PDX POP NOW! 2012 COMPILATION RELEASE: SUN ANGLE, WILD ONES, HOLLYWOOD TANS, MC ROSE, DJ PORSCHE CAYENNE
(Holocene, 1001 SE Morrison) See My, What a Busy Week!

GIDEON FREUDMANN
(The Secret Society, 116 NE Russell) If the Portland Cello Project flexes the limitations of the classical ensemble, then Gideon Freudmann has completely busted the boundaries of what a solo cello can do. When he's not playing with the Cello Project, Freudmann makes explorative, stylistically diverse recordings, using effects and loops to make his cello sound like a million different things. He layers light, rain-on-the-windowpane plucks with sonorous bowed laments; he puts his cello through a fuzz pedal and makes the damn thing howl with feedback. Freudmann's new album Rain Monsters is a celebration of this rainy city, and his compositions range in impact from light drizzle to heavy downpour. NED LANNAMANN

HAUSCHKA, NAOMI LAVIOLETTE
(Doug Fir, 830 E Burnside) Last year, Hauschka released an album of house music. This wasn't a shocking event—unless you knew that Hauschka, real name Volker Bertelmann, from Düsseldorf, is a composer and pianist. He's famous for sticking objects in the guts of his pianos, John Cage-style, to create lovely, understated compositions.
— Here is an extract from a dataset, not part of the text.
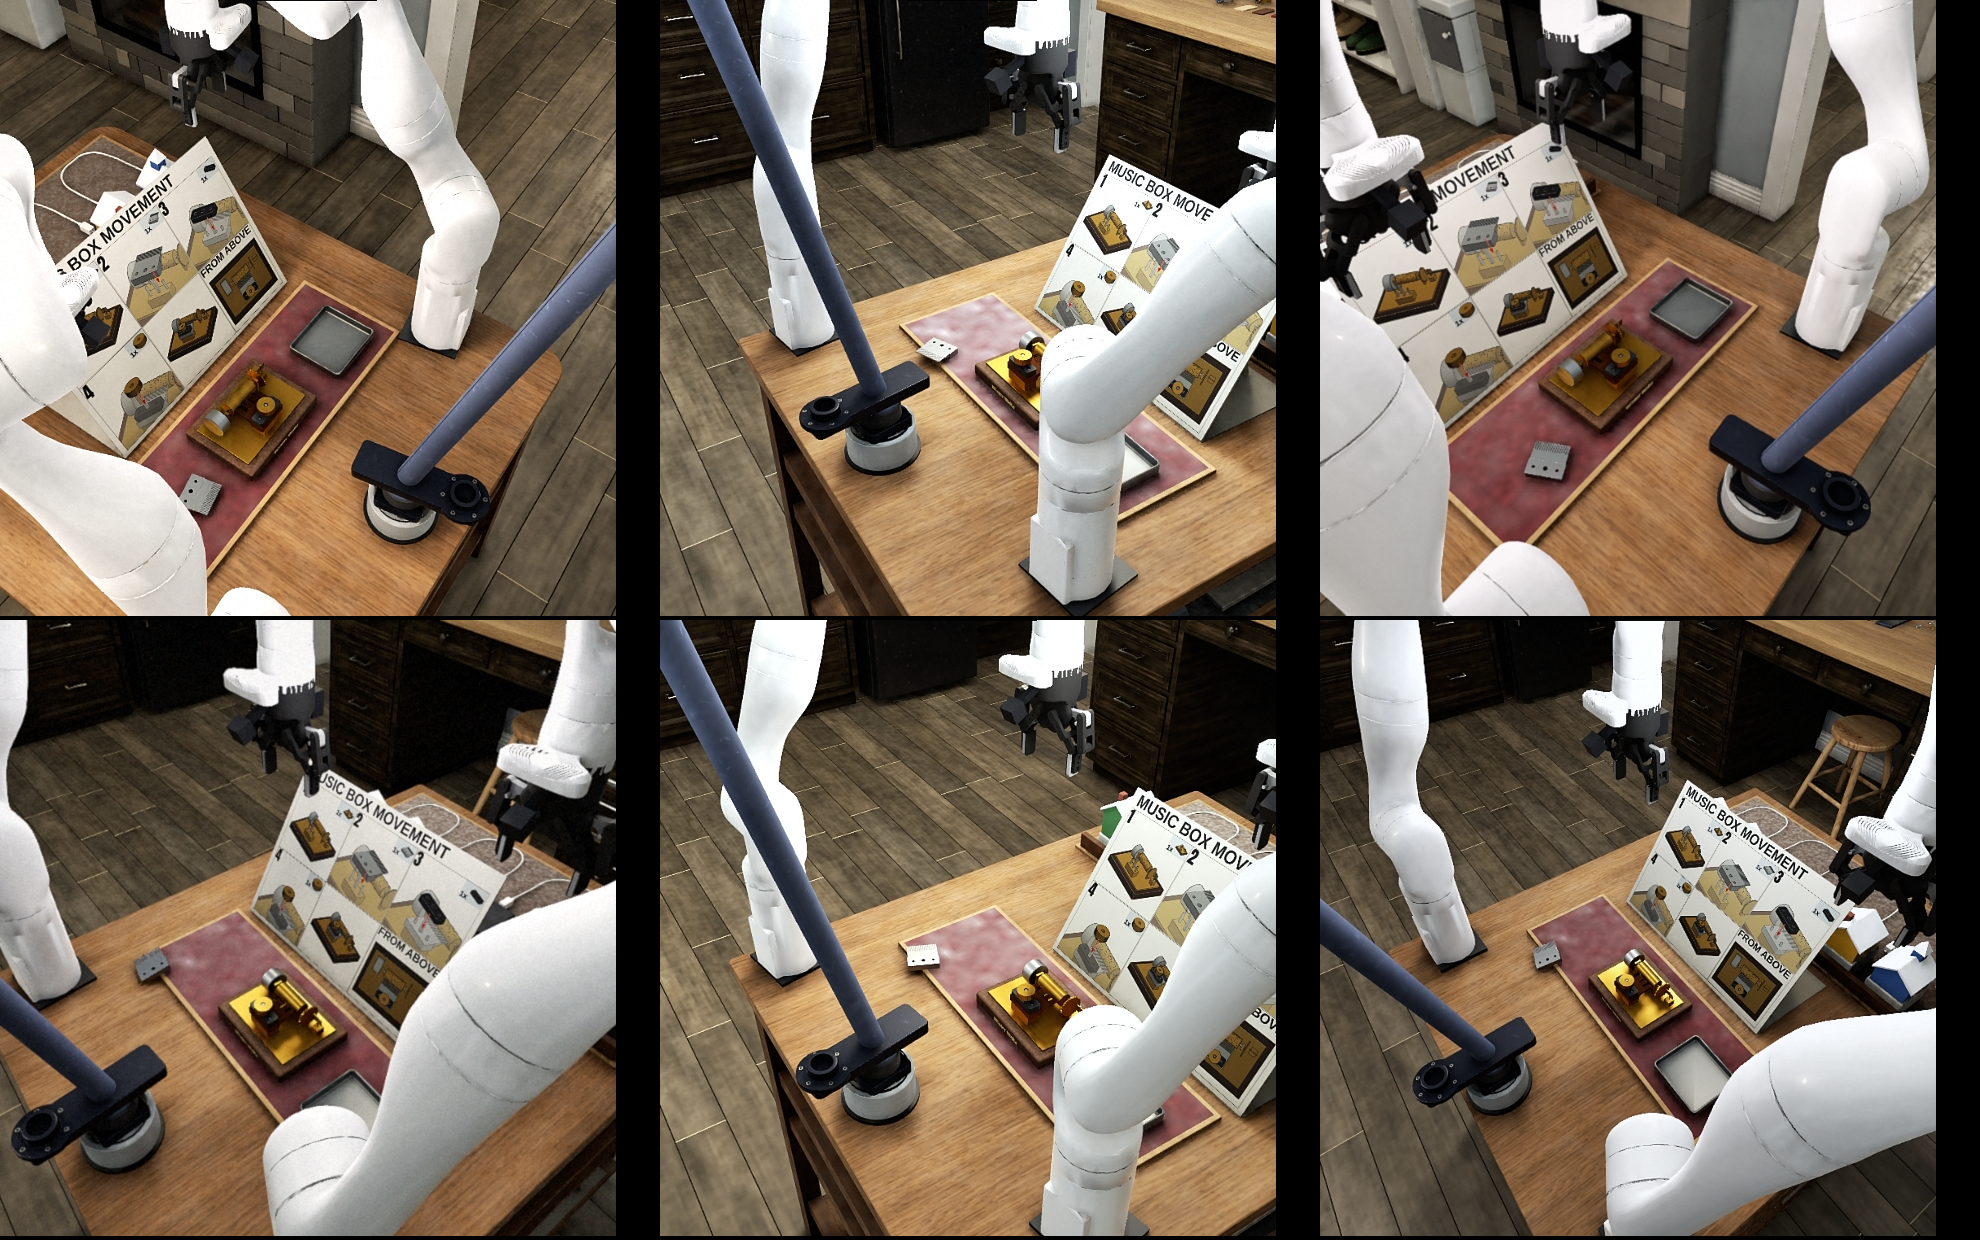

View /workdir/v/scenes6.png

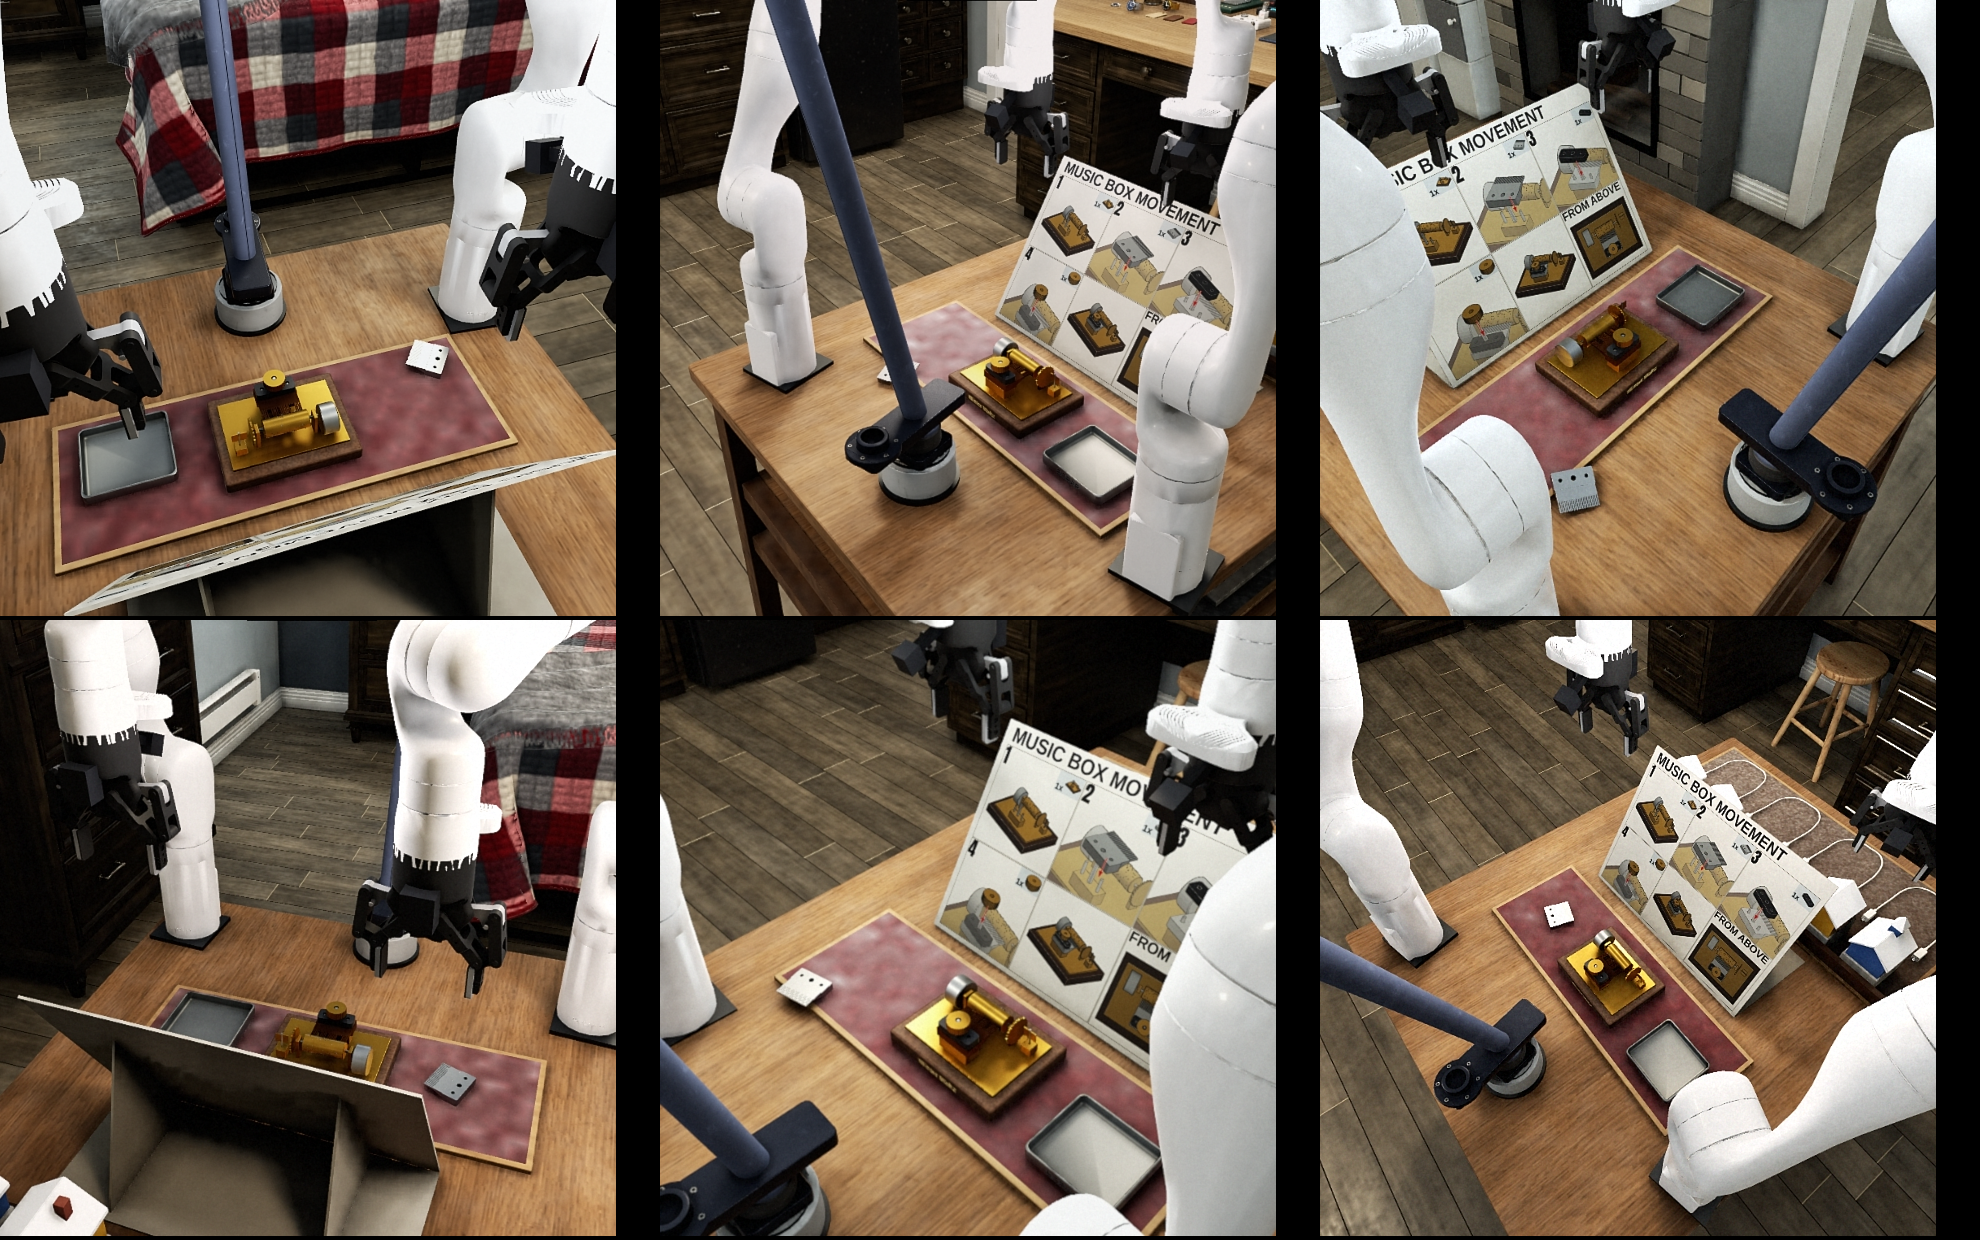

Endearingly, the best song on Hauschka's 2010 album, Foreign Landscapes, is called "Mount Hood." If you didn't know better, you'd guess, "maybe Satie?" On 2011's Salon des Amateurs, Hauschka collaborated with múm drummer Samuli Kosminen, Calexico's John Convertino and Joey Burns (who may have inspired the great use of horns), and a computer. The piano is still unplugged, so the term "house" should be read loosely, but maybe not as much as you'd think. By the end of each song, the layered tracks come together to create sophisticated, supercool dance grooves. REBECCA WILSON

LIKE A VILLAIN, HAGS, EACH OTHER, COLE BABY
(Record Room, 8 NE Killingsworth) If Björk were stranded on a desert island and had to reinterpret the score to the original Pink Panther with only a loop pedal, a glockenspiel, and a clarinet, I would imagine it would come out similar to "Glass Watch" on Like a Villain's The Life of a Gentleman. The music of Like a Villain, the minimalist avant-garde solo project of Holland Andrews, is hauntingly beautiful. She layers her voice, field recordings, and mostly non-chordal instruments to create a voluptuous yet raw backdrop for her lyrics, which are sparse but emotionally intense. Watching her stack layers on top of layers in live performance is a highly recommended experience. ROCHELLE HUNTER

FRIDAY 6/8

IN THE COOKY JAR TWO-YEAR ANNIVERSARY: DJ COOKY PARKER
(Eagles Lodge, 4904 SE Hawthorne) See My, What a Busy Week!

JAPANTHER VS. NIGHTSHADE
(Disjecta, 8371 N Interstate) See My, What a Busy Week!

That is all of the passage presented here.